The Royal Australasian College of Surgeons (RACS) has expressed disappointment with the new cosmetic surgery accreditation standards released by the Australian Medical Council (AMC) and approved by the Medical Board of Australia.

RACS remains concerned about the accreditation standards for endorsement and maintains that it is unclear how they will be applied to organisations seeking to have their training programs accredited. The accreditation standards for specialty programs are applied rigorously by the Australian Medical Council AMC when assessing medical colleges and their programs. This is because the expectation of all stakeholders is that an accredited specialty training program will be of the highest standard. This translates in practice to at least five or six years of full-time training, usually by trainees who have already spent several years as doctors in operating theatres.

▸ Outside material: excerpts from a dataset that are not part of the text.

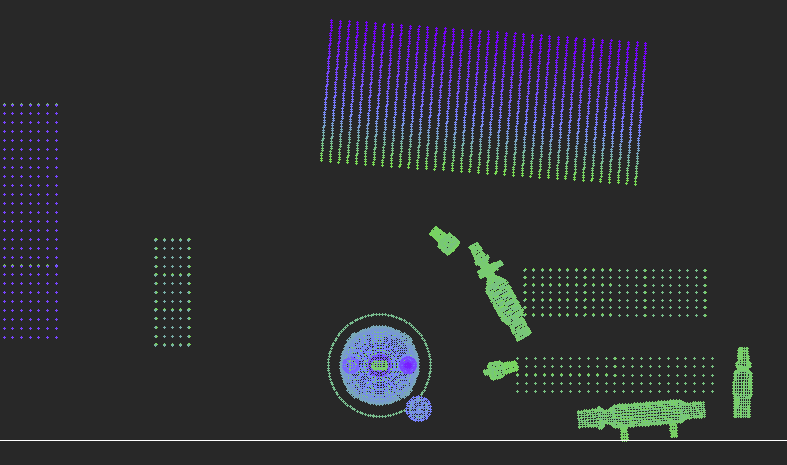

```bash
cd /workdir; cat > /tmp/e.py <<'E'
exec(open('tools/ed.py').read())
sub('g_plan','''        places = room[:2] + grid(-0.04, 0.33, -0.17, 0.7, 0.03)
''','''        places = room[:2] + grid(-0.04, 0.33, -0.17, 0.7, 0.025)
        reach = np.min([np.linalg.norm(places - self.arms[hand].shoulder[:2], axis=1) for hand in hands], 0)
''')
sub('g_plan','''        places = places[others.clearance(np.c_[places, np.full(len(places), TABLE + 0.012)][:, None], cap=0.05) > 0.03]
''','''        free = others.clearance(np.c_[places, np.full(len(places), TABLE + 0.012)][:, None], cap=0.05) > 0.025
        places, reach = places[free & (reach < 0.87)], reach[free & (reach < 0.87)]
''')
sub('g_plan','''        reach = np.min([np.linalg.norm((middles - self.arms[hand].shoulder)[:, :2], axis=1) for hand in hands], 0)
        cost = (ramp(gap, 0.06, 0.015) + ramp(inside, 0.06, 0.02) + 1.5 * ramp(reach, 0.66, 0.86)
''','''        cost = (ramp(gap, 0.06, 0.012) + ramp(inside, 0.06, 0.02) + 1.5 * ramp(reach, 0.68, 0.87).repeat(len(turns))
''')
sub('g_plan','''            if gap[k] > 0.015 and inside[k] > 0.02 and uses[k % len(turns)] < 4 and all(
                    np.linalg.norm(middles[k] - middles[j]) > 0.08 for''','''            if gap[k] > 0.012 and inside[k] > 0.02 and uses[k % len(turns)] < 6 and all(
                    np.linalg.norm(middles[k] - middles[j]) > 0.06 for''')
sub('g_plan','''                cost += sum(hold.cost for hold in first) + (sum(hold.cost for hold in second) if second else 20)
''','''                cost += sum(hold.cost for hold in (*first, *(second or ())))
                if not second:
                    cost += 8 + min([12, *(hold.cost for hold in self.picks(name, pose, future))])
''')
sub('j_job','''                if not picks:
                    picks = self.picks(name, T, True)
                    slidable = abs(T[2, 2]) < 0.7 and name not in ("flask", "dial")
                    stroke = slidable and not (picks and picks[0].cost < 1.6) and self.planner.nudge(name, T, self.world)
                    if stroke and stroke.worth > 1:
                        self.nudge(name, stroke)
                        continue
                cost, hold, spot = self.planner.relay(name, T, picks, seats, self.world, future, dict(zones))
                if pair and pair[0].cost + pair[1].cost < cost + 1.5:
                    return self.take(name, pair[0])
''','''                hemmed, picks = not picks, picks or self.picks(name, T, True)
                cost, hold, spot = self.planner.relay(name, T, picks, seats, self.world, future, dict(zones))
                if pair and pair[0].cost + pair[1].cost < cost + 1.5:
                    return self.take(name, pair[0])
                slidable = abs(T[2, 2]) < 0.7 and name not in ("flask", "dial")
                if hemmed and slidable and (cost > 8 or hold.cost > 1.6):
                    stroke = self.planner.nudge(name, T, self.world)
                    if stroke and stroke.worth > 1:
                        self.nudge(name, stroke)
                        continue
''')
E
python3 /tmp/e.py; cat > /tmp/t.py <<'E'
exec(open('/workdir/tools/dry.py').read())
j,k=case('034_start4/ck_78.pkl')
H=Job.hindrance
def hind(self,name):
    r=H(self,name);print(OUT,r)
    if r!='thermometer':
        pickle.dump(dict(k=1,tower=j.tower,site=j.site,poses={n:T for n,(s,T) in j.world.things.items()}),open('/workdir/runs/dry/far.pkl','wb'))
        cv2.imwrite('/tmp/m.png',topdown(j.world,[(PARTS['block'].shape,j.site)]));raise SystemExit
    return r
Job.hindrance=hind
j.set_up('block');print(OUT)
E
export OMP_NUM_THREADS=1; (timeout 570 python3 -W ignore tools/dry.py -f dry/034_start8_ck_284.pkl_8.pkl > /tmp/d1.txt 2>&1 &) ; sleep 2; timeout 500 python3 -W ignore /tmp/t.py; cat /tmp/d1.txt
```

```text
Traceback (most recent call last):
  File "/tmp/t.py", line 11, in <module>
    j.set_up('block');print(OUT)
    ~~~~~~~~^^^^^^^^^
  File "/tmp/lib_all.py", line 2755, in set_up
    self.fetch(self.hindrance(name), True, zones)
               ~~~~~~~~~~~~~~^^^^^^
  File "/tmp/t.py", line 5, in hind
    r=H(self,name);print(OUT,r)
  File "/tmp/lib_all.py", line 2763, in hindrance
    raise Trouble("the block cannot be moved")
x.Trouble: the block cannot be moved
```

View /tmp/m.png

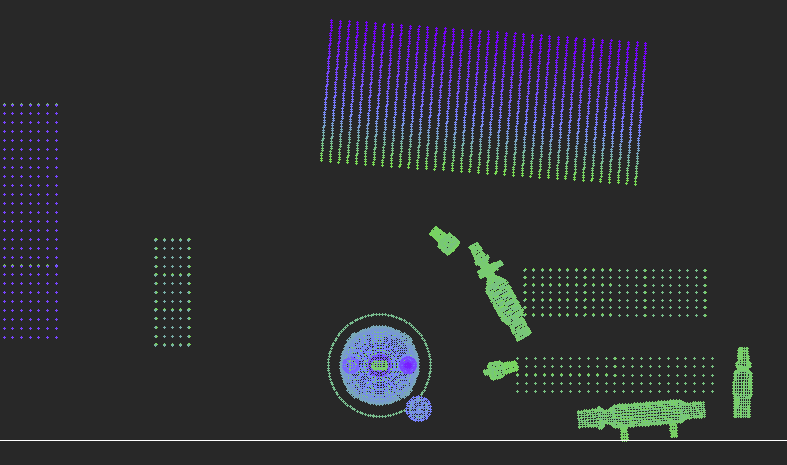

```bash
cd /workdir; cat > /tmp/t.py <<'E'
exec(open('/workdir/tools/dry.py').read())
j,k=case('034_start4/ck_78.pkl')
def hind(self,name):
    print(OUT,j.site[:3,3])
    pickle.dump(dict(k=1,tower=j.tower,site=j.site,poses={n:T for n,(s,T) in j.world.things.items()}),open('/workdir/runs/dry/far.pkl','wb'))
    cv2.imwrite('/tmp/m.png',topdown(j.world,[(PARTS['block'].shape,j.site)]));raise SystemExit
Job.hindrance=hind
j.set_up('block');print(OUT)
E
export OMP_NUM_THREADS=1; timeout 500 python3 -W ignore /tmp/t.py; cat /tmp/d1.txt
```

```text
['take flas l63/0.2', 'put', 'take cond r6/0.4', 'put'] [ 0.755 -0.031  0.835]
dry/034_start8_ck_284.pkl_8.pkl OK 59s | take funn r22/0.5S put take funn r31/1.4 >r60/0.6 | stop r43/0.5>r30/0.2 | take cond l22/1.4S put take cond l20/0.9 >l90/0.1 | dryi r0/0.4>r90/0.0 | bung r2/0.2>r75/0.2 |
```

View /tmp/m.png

Less rigorous application could easily result in the accreditation of programs that are less comprehensive and that do not teach and assess technical and non-technical skills at the same level as qualifications leading to specialty registration. It is essential that any new standards are applied to training programs in the same way as they are applied to specialist colleges’ training programs.

In simple terms, it is unclear whether to meet the accreditation standards a course would need to be a five week or a five-year course of study.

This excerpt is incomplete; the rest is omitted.